Она не ответила, но ее глаза заблестели, щеки и губы чуть порозовели, и, резко отвернувшись от меня, она отошла к окну. Не в гневе, понял я, но чтобы скрыть или побороть свои чувства, а потому я осмелился последовать за ней и встать рядом — но не нарушил молчания. Не обернувшись, она протянула мне руку и голосом, дрогнувшим несмотря на все ее усилия, спросила тихо:

— А вы? Можете ли вы простить меня?

Поднести эту лилейную ручку к губам значило бы нарушить обещание, но, вовремя спохватившись, я только нежно сжал ее в своих и сказал с улыбкой:

— Право, не знаю. Вам следовало бы рассказать мне все это раньше. Такой знак недоверия…

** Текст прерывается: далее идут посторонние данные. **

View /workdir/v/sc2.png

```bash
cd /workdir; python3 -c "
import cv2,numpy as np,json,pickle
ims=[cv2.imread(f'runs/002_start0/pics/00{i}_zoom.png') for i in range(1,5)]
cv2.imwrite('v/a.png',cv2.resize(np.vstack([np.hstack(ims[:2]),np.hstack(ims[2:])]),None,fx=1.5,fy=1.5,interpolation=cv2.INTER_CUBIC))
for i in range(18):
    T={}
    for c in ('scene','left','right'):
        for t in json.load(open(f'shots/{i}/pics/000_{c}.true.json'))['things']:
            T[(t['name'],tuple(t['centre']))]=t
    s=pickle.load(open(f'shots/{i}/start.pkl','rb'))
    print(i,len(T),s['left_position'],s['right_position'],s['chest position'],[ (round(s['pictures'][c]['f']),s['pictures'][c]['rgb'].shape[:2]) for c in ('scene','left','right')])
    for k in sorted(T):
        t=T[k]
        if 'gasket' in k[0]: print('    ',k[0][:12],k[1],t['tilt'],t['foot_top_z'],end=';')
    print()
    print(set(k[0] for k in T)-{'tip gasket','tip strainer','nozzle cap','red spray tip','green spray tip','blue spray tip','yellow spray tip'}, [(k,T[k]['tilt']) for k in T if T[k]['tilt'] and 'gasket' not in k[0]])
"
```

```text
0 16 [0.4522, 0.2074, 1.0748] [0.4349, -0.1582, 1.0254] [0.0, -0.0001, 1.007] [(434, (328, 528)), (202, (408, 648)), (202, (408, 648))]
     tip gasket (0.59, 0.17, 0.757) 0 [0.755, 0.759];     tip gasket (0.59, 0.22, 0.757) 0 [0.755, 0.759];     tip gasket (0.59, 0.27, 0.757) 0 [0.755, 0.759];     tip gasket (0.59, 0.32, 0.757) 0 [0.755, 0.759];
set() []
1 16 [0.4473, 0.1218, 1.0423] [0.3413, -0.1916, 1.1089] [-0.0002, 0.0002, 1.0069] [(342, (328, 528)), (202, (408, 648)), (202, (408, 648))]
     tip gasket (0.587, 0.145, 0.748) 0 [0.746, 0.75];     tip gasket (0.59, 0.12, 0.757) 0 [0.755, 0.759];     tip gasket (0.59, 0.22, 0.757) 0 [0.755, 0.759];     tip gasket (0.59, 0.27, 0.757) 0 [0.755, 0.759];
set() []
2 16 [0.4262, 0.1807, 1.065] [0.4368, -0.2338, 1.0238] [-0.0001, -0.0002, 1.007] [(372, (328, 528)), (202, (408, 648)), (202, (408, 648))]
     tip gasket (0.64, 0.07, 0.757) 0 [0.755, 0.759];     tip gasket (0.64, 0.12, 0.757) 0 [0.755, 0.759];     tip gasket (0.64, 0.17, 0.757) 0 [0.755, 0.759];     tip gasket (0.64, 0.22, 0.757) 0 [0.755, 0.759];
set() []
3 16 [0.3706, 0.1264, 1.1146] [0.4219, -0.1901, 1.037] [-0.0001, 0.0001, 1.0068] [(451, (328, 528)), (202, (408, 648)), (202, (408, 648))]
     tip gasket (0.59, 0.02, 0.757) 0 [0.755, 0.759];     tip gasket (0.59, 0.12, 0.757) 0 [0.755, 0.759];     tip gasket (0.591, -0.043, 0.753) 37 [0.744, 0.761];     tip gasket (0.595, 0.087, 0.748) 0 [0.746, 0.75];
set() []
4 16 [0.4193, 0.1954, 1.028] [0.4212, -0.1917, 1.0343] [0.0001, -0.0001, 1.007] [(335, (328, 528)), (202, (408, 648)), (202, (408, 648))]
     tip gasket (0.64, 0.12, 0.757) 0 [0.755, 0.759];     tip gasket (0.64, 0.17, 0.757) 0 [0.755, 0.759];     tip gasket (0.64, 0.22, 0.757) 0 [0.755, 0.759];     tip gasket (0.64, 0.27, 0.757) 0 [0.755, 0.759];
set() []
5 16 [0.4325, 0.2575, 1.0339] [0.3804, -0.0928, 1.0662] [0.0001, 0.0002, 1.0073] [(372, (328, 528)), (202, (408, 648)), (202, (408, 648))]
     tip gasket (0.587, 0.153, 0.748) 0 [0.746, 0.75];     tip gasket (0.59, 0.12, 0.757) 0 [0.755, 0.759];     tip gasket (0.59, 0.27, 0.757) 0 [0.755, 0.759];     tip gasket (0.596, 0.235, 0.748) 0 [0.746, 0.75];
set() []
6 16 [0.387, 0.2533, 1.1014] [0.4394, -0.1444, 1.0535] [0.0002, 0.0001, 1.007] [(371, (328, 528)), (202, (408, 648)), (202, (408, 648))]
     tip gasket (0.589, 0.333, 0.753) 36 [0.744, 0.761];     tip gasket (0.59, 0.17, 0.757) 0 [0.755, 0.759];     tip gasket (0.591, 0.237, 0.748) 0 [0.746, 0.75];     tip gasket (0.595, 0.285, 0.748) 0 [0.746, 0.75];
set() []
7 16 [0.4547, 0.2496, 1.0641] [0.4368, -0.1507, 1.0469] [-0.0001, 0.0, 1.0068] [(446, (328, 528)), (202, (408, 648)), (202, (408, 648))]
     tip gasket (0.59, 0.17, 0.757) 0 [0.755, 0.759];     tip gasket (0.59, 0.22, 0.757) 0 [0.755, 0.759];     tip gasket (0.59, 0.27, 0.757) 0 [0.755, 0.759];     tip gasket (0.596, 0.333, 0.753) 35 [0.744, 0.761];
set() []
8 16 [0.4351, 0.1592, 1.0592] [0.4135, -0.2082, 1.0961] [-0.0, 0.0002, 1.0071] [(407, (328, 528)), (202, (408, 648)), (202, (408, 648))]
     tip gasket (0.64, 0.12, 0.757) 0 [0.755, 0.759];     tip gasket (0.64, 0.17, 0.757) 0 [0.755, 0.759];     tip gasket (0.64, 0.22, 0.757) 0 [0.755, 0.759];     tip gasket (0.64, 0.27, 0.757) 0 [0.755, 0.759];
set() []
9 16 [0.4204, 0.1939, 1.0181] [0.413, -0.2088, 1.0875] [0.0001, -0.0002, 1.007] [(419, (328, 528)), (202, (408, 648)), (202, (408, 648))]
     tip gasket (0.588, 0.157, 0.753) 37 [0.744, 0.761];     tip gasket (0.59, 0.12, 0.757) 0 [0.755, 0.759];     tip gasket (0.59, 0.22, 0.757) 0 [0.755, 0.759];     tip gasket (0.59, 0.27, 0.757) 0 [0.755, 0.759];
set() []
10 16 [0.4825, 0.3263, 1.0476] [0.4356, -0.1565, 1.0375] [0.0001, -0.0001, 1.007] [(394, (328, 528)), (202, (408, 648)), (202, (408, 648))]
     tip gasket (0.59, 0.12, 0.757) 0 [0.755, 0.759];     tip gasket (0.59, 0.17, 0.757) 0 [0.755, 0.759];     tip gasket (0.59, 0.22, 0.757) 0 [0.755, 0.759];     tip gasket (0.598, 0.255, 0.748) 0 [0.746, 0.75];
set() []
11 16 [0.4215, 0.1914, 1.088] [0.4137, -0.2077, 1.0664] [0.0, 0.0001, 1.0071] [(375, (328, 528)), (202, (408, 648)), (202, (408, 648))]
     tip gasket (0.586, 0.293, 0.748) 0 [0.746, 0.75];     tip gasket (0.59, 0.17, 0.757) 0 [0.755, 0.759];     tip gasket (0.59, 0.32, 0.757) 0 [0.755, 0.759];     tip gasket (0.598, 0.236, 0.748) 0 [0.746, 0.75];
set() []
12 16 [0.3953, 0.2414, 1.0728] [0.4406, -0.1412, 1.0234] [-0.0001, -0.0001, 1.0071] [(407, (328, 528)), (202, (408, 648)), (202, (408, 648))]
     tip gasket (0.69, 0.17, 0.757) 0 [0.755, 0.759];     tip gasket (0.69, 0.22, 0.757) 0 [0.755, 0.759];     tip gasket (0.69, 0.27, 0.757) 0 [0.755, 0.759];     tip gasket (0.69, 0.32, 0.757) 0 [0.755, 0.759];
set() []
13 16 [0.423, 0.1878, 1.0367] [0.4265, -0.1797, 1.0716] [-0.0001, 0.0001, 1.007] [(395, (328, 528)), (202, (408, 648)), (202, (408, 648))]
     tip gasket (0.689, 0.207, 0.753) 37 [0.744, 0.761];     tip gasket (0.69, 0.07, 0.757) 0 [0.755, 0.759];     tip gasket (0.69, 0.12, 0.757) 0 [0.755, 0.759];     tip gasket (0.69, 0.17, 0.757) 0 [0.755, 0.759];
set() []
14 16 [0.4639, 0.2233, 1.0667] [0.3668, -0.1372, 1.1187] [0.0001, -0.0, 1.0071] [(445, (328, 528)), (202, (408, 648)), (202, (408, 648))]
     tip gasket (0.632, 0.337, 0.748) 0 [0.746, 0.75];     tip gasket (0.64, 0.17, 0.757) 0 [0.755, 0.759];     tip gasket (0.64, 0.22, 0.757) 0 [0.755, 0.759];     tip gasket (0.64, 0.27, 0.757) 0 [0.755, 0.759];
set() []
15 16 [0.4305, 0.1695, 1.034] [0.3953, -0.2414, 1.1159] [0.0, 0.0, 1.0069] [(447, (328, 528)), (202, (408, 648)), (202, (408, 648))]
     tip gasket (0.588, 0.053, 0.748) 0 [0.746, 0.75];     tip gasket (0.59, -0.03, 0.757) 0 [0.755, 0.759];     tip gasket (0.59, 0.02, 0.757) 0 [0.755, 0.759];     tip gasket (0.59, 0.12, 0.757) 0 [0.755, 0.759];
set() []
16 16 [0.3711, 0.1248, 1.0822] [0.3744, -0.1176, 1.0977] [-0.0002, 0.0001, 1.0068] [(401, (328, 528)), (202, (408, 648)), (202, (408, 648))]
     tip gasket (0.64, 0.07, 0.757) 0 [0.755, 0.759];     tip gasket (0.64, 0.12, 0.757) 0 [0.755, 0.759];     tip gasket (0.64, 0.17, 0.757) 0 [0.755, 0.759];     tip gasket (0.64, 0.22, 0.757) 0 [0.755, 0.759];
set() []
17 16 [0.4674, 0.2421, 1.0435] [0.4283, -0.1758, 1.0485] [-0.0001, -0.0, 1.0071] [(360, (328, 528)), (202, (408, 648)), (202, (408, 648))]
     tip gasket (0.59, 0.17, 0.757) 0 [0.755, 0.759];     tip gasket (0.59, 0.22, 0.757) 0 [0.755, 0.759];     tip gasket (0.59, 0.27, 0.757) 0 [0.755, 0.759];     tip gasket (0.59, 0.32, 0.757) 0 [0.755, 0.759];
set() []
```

— Ах нет! — вскричала она, перебив меня. — Совсем не поэтому… Не потому, что я вам не доверяла! Но ограничиться лишь частью моей истории было бы нельзя: чтобы извинить свои поступки, мне пришлось бы рассказать вам все, а только крайняя необходимость могла вырвать у меня такое признание. Но вы меня прощаете? Я поступила очень, очень дурно, я знаю, но, как обычно, лишь пожинаю горькие плоды собственной ошибки… И буду пожинать их до конца жизни.

Произнесено это было решительным тоном, не скрывшим, однако, горькую муку. Теперь я прижал ее руку к губам и осыпал лихорадочными поцелуями — слезы не давали мне говорить. Она сносила эти бурные ласки без сопротивления или досады, а потом внезапно отняла руку и несколько раз прошлась по комнате. Сдвинутые брови, плотно сжатые губы, судорожно переплетенные пальцы сказали мне, что в ее груди идет безмолвная борьба между рассудком и страстью. Наконец она остановилась перед пустым камином и, обернувшись ко мне, сказала спокойно — если можно назвать спокойствием то, что далось ей лишь ценой невероятного усилия:

— А теперь, Гилберт, вы должны уйти… Нет, не сию минуту, но скоро. И вы никогда больше не должны приходить сюда!

— Никогда, Хелен? Теперь, когда я люблю вас даже сильнее, чем раньше?